Todd Steussie

No. 73, 75, 79
- Position: Offensive tackle

Personal information
- Born: December 1, 1970 (age 55) Canoga Park, California, U.S.
- Listed height: 6 ft 6 in (1.98 m)
- Listed weight: 310 lb (141 kg)

Career information
- High school: Agoura (Agoura Hills, California)
- College: California (1989–1993)
- NFL draft: 1994: 1st round, 19th overall pick

Career history
- Minnesota Vikings (1994–2000); Carolina Panthers (2001–2003); Tampa Bay Buccaneers (2004–2005); St. Louis Rams (2006–2007);

Awards and highlights
- 2× Second-team All-Pro (1997, 1998); 2× Pro Bowl (1997, 1998); PFWA All-Rookie Team (1994); First-team All-American (1993); Morris Trophy (1993); 2× First-team All-Pac-10 (1992, 1993); Second-team All-Pac-10 (1991);

Career NFL statistics
- Games played: 213
- Games started: 185
- Fumble recoveries: 7
- Stats at Pro Football Reference

= Todd Steussie =

American football player (born 1970)

Todd Edward Steussie (/ˈstjuːsi/; born December 1, 1970) is an American former professional football player who was an offensive tackle in the National Football League (NFL). He played college football for the California Golden Bears and was selected by the Minnesota Vikings in the first round of the 1994 NFL draft with the 19th overall pick. Steussie played for the Vikings, Carolina Panthers, Tampa Bay Buccaneers, and St. Louis Rams.

==Early life and college==
Steussie attended Agoura High School graduating in 1989 in Agoura Hills, California, and was a letterman in football. In football, he was a first team All-State selection as a defensive lineman.
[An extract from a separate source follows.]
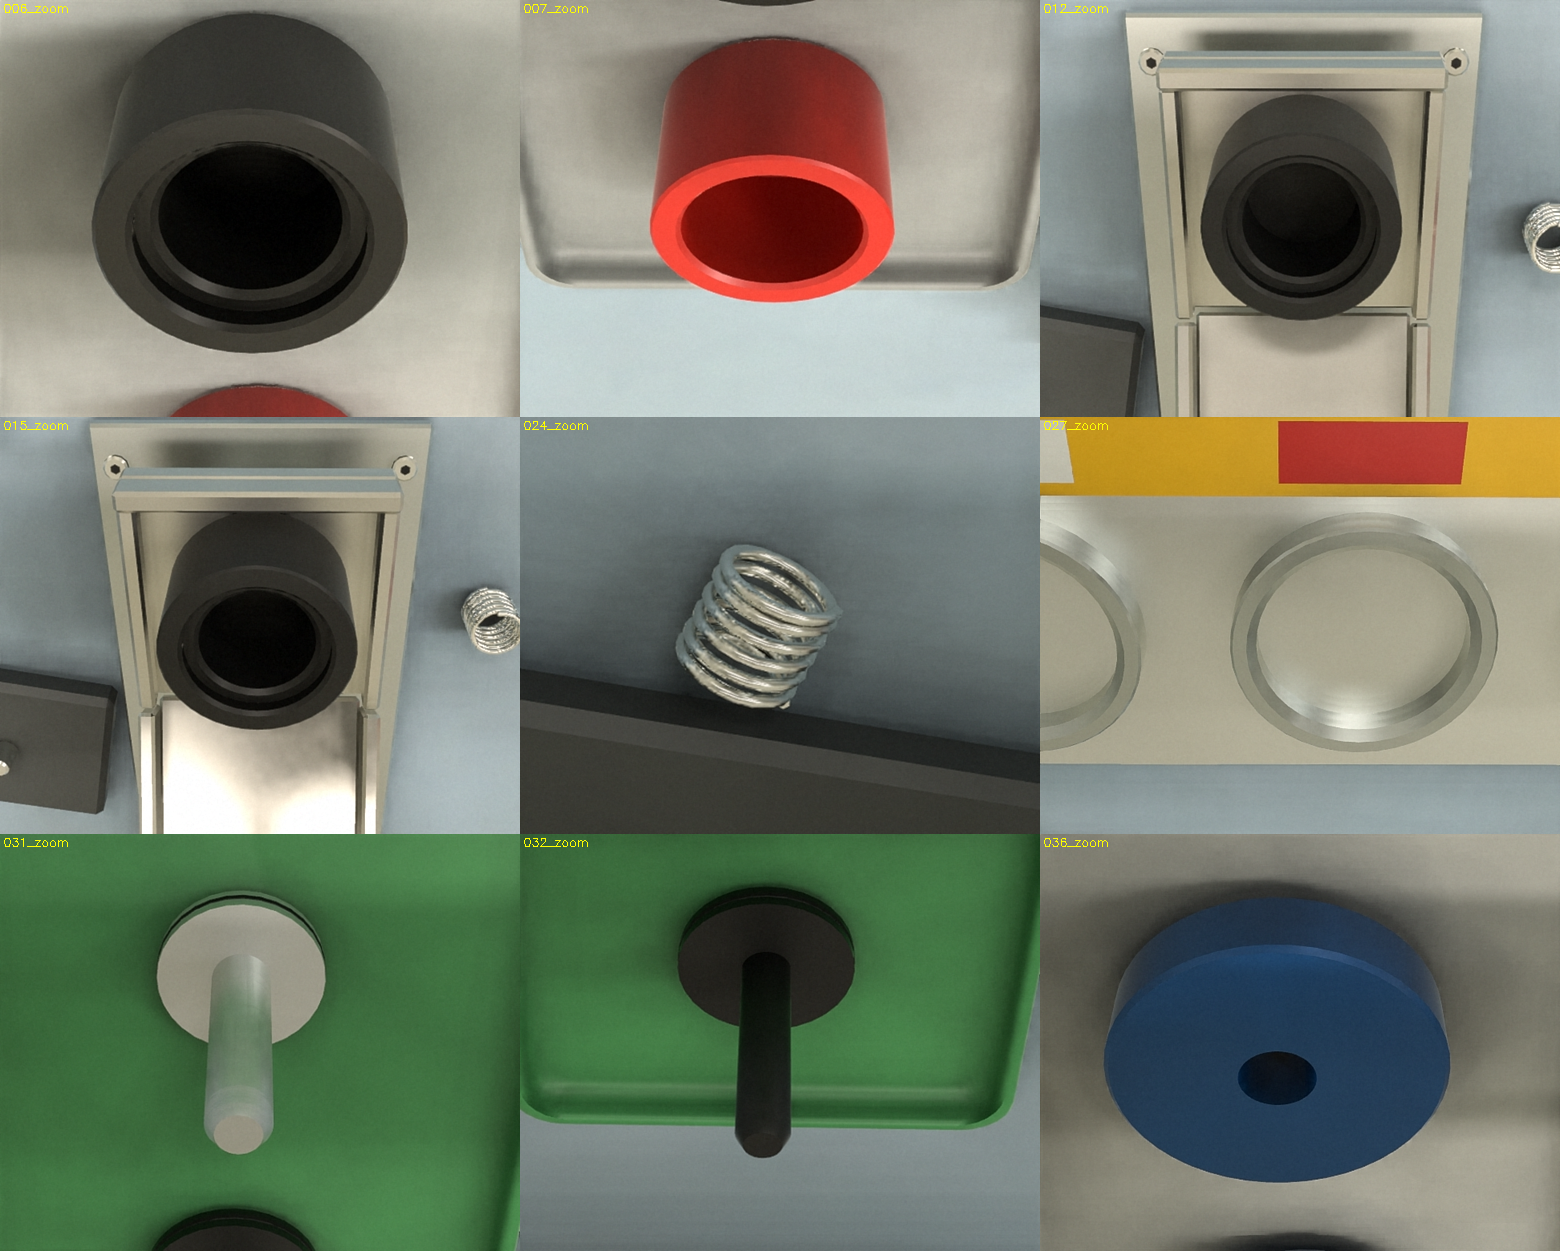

Steussie played collegiately at the University of California, Berkeley, where he was a three-time All-Pac-10 selection (twice first-team). As a senior he was honored with the Morris Trophy as the conference's best offensive lineman, and was selected as a first-team All-American. In 2013 he was inducted into the school's hall of fame.

==Professional career==
Steussie was selected in the first round (19th pick overall) of the 1994 NFL draft by the Minnesota Vikings. He was the fourth offensive tackle to be drafted, after Bernard Williams, Wayne Gandy, and Aaron Taylor.

He would go on to become part of a big offensive line with the Vikings alongside Randall McDaniel, Jeff Christy, David Dixon, and Korey Stringer, and was named to two All-Pro teams and two Pro Bowls during his seven-year tenure with the Vikings. (The Pro Bowls following the 1997 and 1998 seasons). He played in 10 playoff games with the Vikings including 2 NFC Championship games (1998+2000 seasons)

Steussie was signed by the Carolina Panthers before the 2001 season and was part of an offensive line that allowed team record 29 sacks during a 1–15 season. Two years later, Steussie made his first Super Bowl appearance in Super Bowl XXXVIII. In 2004, he was released by the Panthers.

Steussie would play the next two seasons with the Tampa Bay Buccaneers and joined the St. Louis Rams in 2006, where he became a starter for the first time since the 5th game of the 2004 season. He started 15 games in 2006 (8 at LT, 7 at LG). During this year, he helped Steven Jackson and Marc Bulger to breakout Pro Bowl seasons. He was given an injury settlement after undergoing foot surgery on August 31, 2007. Before week 12, Steussie was signed by the Rams after his foot fully recovered from surgery. He came back to the Rams and started 4 days later. Steussie then started the final six games. He was a free agent after the 2007 season.